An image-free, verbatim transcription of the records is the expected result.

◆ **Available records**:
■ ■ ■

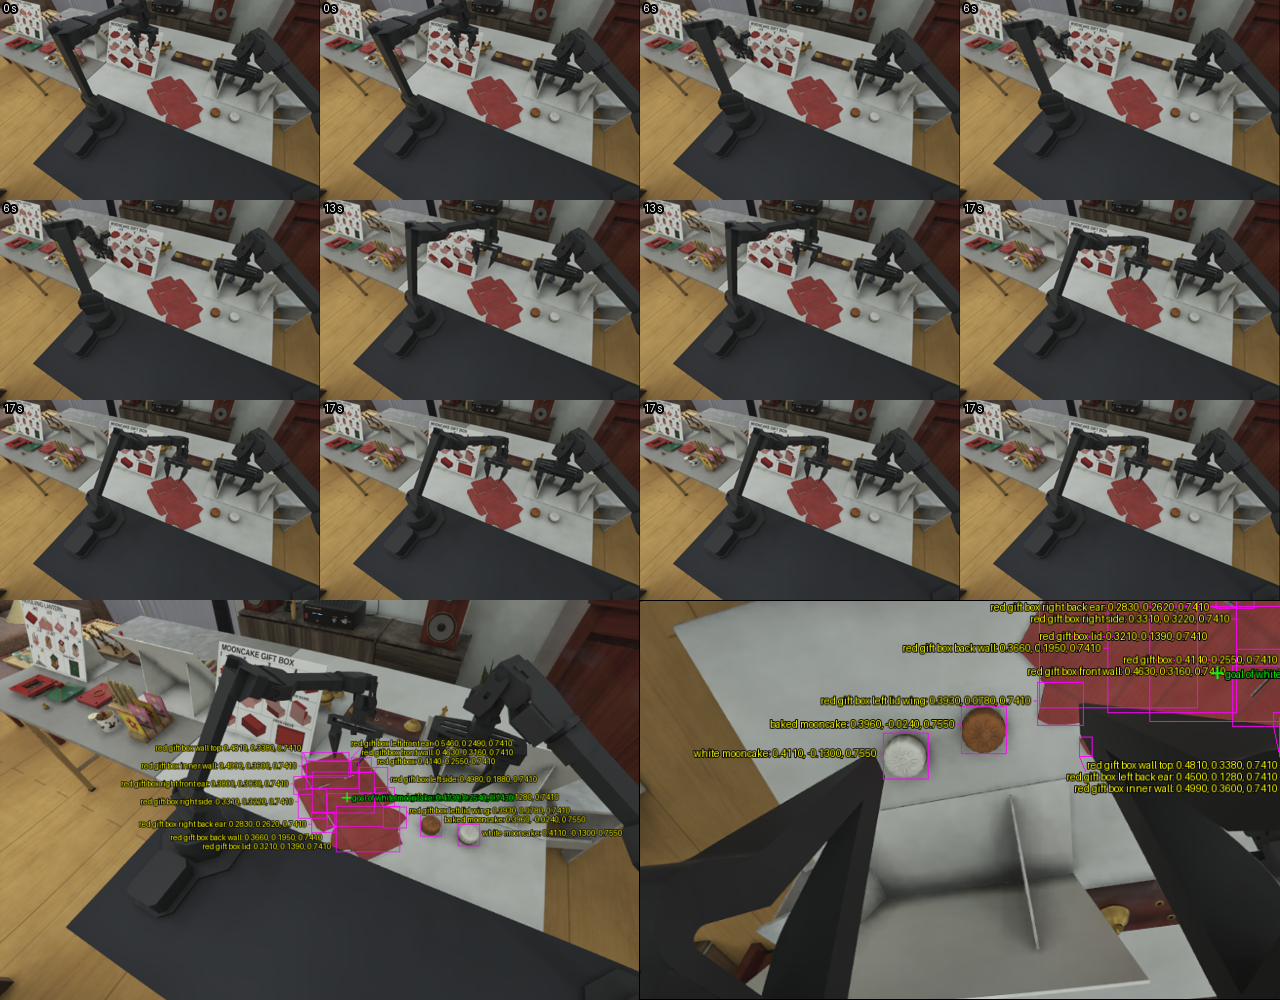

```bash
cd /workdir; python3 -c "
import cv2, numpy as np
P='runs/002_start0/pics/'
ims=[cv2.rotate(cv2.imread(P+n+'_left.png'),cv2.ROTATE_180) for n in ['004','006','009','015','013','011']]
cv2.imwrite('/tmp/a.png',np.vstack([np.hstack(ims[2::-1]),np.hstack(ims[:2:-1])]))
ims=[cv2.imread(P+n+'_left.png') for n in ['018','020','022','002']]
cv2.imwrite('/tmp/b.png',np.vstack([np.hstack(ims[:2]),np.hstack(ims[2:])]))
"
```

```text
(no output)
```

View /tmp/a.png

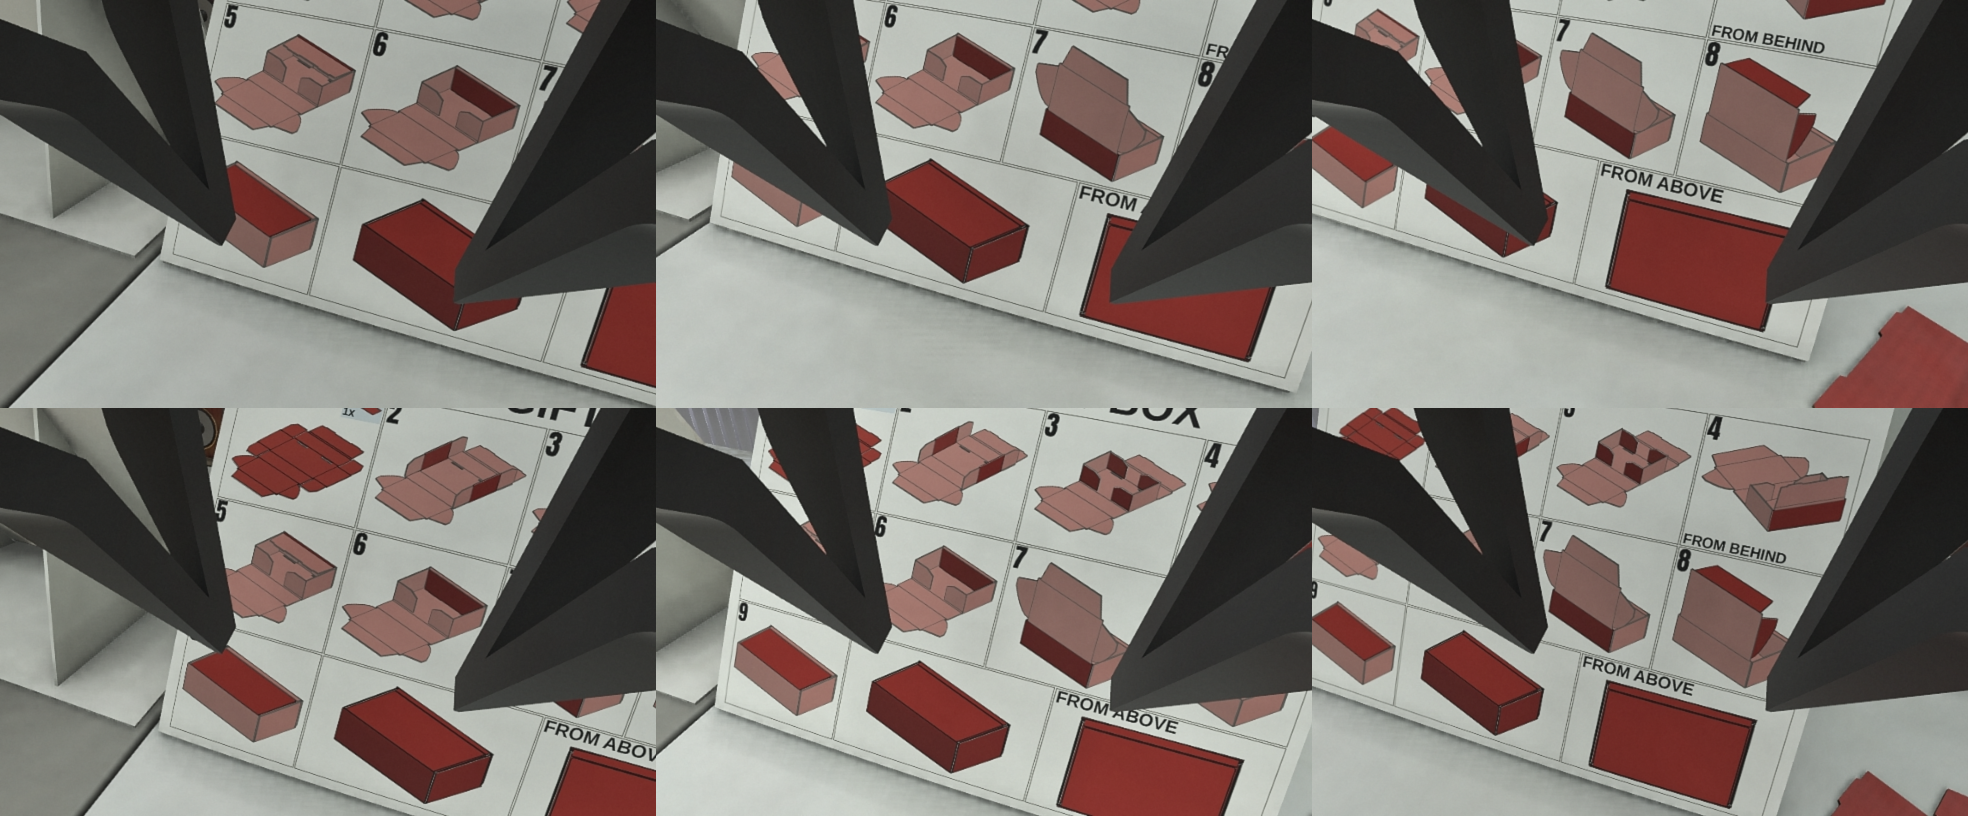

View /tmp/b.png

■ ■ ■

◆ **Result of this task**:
```bash
cd /workdir; python3 -c "
import cv2, numpy as np
P='runs/002_start0/pics/'
ims=[cv2.rotate(cv2.imread(P+n+'_left.png'),cv2.ROTATE_180) for n in ['004','006','009','015','013','011']]
cv2.imwrite('/tmp/a.png',np.vstack([np.hstack(ims[2::-1]),np.hstack(ims[:2:-1])]))
ims=[cv2.imread(P+n+'_left.png') for n in ['018','020','022','002']]
cv2.imwrite('/tmp/b.png',np.vstack([np.hstack(ims[:2]),np.hstack(ims[2:])]))
"
```

```text
(no output)
```

View /tmp/a.png


View /tmp/b.png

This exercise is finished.